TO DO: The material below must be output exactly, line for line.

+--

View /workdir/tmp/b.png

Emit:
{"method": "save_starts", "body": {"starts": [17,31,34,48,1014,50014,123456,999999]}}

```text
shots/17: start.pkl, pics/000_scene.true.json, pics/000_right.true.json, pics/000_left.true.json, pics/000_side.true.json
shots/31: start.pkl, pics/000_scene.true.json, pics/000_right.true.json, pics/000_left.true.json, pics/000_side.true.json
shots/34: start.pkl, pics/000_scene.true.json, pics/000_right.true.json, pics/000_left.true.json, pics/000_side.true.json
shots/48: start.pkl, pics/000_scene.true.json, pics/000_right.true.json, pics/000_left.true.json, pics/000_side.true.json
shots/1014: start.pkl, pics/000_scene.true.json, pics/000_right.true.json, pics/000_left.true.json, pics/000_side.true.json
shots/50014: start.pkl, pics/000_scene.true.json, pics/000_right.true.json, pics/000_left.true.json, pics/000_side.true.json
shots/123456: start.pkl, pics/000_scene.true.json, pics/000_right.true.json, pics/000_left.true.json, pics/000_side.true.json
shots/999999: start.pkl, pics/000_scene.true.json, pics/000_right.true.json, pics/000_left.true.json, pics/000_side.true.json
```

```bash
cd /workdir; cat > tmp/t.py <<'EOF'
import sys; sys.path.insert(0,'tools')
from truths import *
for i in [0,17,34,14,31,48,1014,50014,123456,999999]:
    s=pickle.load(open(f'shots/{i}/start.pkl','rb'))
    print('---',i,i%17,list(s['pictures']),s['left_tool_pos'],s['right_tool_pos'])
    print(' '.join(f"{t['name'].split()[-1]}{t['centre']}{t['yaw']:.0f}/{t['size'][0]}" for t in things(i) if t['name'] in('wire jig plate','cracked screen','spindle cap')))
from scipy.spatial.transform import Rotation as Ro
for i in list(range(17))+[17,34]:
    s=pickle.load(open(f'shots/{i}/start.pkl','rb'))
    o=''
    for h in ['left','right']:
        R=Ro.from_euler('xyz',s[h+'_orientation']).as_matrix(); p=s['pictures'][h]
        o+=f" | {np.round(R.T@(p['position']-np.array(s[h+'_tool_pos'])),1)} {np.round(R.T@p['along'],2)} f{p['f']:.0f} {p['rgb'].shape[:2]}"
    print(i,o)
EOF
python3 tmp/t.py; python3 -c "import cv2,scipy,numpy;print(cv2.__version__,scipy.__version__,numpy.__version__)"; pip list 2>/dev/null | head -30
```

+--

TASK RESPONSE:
View /workdir/tmp/b.png

Emit:
{"method": "save_starts", "body": {"starts": [17,31,34,48,1014,50014,123456,999999]}}

```text
shots/17: start.pkl, pics/000_scene.true.json, pics/000_right.true.json, pics/000_left.true.json, pics/000_side.true.json
shots/31: start.pkl, pics/000_scene.true.json, pics/000_right.true.json, pics/000_left.true.json, pics/000_side.true.json
shots/34: start.pkl, pics/000_scene.true.json, pics/000_right.true.json, pics/000_left.true.json, pics/000_side.true.json
shots/48: start.pkl, pics/000_scene.true.json, pics/000_right.true.json, pics/000_left.true.json, pics/000_side.true.json
shots/1014: start.pkl, pics/000_scene.true.json, pics/000_right.true.json, pics/000_left.true.json, pics/000_side.true.json
shots/50014: start.pkl, pics/000_scene.true.json, pics/000_right.true.json, pics/000_left.true.json, pics/000_side.true.json
shots/123456: start.pkl, pics/000_scene.true.json, pics/000_right.true.json, pics/000_left.true.json, pics/000_side.true.json
shots/999999: start.pkl, pics/000_scene.true.json, pics/000_right.true.json, pics/000_left.true.json, pics/000_side.true.json
```

```bash
cd /workdir; cat > tmp/t.py <<'EOF'
import sys; sys.path.insert(0,'tools')
from truths import *
for i in [0,17,34,14,31,48,1014,50014,123456,999999]:
    s=pickle.load(open(f'shots/{i}/start.pkl','rb'))
    print('---',i,i%17,list(s['pictures']),s['left_tool_pos'],s['right_tool_pos'])
    print(' '.join(f"{t['name'].split()[-1]}{t['centre']}{t['yaw']:.0f}/{t['size'][0]}" for t in things(i) if t['name'] in('wire jig plate','cracked screen','spindle cap')))
from scipy.spatial.transform import Rotation as Ro
for i in list(range(17))+[17,34]:
    s=pickle.load(open(f'shots/{i}/start.pkl','rb'))
    o=''
    for h in ['left','right']:
        R=Ro.from_euler('xyz',s[h+'_orientation']).as_matrix(); p=s['pictures'][h]
        o+=f" | {np.round(R.T@(p['position']-np.array(s[h+'_tool_pos'])),1)} {np.round(R.T@p['along'],2)} f{p['f']:.0f} {p['rgb'].shape[:2]}"
    print(i,o)
EOF
python3 tmp/t.py; python3 -c "import cv2,scipy,numpy;print(cv2.__version__,scipy.__version__,numpy.__version__)"; pip list 2>/dev/null | head -30
```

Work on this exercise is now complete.